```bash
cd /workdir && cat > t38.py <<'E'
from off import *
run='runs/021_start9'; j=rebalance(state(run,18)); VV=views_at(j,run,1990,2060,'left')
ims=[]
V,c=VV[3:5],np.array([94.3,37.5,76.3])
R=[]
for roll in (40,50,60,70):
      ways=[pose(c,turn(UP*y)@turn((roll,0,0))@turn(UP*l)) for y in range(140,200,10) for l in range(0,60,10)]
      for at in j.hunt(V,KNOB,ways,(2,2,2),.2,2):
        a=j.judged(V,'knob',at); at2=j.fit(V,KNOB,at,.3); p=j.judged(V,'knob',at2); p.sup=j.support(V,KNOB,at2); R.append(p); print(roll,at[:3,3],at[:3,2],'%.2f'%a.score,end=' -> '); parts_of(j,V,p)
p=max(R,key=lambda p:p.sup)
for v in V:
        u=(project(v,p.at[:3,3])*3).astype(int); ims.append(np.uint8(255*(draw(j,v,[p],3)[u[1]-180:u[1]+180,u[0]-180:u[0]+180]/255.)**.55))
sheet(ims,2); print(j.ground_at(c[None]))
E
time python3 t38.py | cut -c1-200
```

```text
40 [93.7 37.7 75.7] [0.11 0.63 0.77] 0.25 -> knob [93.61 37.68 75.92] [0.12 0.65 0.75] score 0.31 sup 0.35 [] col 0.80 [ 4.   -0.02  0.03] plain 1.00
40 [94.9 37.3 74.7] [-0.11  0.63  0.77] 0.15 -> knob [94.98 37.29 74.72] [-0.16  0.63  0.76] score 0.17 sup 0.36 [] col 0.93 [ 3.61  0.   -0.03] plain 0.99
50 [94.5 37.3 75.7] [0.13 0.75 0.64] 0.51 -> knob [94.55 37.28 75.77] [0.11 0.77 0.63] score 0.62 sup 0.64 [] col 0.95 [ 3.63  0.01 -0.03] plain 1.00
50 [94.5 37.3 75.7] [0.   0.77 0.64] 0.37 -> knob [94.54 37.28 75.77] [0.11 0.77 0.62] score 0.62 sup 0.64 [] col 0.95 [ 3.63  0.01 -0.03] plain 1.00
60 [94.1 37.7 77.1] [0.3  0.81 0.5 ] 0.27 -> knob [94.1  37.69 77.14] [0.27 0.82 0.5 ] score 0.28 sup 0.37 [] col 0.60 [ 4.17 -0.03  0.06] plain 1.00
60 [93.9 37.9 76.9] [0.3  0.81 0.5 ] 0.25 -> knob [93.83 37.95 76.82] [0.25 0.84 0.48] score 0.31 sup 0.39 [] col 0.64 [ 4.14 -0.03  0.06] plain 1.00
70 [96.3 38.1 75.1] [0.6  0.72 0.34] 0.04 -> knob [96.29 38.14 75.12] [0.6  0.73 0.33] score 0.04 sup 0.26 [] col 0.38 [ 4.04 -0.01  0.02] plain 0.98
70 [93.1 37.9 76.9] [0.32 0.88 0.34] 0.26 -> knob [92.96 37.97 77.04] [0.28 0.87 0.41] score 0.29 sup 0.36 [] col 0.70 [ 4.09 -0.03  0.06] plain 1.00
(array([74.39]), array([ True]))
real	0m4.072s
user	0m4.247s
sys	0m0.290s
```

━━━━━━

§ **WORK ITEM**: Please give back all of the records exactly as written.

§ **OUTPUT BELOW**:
```bash
cd /workdir && cat > t38.py <<'E'
from off import *
run='runs/021_start9'; j=rebalance(state(run,18)); VV=views_at(j,run,1990,2060,'left')
ims=[]
V,c=VV[3:5],np.array([94.3,37.5,76.3])
R=[]
for roll in (40,50,60,70):
      ways=[pose(c,turn(UP*y)@turn((roll,0,0))@turn(UP*l)) for y in range(140,200,10) for l in range(0,60,10)]
      for at in j.hunt(V,KNOB,ways,(2,2,2),.2,2):
        a=j.judged(V,'knob',at); at2=j.fit(V,KNOB,at,.3); p=j.judged(V,'knob',at2); p.sup=j.support(V,KNOB,at2); R.append(p); print(roll,at[:3,3],at[:3,2],'%.2f'%a.score,end=' -> '); parts_of(j,V,p)
p=max(R,key=lambda p:p.sup)
for v in V:
        u=(project(v,p.at[:3,3])*3).astype(int); ims.append(np.uint8(255*(draw(j,v,[p],3)[u[1]-180:u[1]+180,u[0]-180:u[0]+180]/255.)**.55))
sheet(ims,2); print(j.ground_at(c[None]))
E
time python3 t38.py | cut -c1-200
```

```text
40 [93.7 37.7 75.7] [0.11 0.63 0.77] 0.25 -> knob [93.61 37.68 75.92] [0.12 0.65 0.75] score 0.31 sup 0.35 [] col 0.80 [ 4.   -0.02  0.03] plain 1.00
40 [94.9 37.3 74.7] [-0.11  0.63  0.77] 0.15 -> knob [94.98 37.29 74.72] [-0.16  0.63  0.76] score 0.17 sup 0.36 [] col 0.93 [ 3.61  0.   -0.03] plain 0.99
50 [94.5 37.3 75.7] [0.13 0.75 0.64] 0.51 -> knob [94.55 37.28 75.77] [0.11 0.77 0.63] score 0.62 sup 0.64 [] col 0.95 [ 3.63  0.01 -0.03] plain 1.00
50 [94.5 37.3 75.7] [0.   0.77 0.64] 0.37 -> knob [94.54 37.28 75.77] [0.11 0.77 0.62] score 0.62 sup 0.64 [] col 0.95 [ 3.63  0.01 -0.03] plain 1.00
60 [94.1 37.7 77.1] [0.3  0.81 0.5 ] 0.27 -> knob [94.1  37.69 77.14] [0.27 0.82 0.5 ] score 0.28 sup 0.37 [] col 0.60 [ 4.17 -0.03  0.06] plain 1.00
60 [93.9 37.9 76.9] [0.3  0.81 0.5 ] 0.25 -> knob [93.83 37.95 76.82] [0.25 0.84 0.48] score 0.31 sup 0.39 [] col 0.64 [ 4.14 -0.03  0.06] plain 1.00
70 [96.3 38.1 75.1] [0.6  0.72 0.34] 0.04 -> knob [96.29 38.14 75.12] [0.6  0.73 0.33] score 0.04 sup 0.26 [] col 0.38 [ 4.04 -0.01  0.02] plain 0.98
70 [93.1 37.9 76.9] [0.32 0.88 0.34] 0.26 -> knob [92.96 37.97 77.04] [0.28 0.87 0.41] score 0.29 sup 0.36 [] col 0.70 [ 4.09 -0.03  0.06] plain 1.00
(array([74.39]), array([ True]))
real	0m4.072s
user	0m4.247s
sys	0m0.290s
```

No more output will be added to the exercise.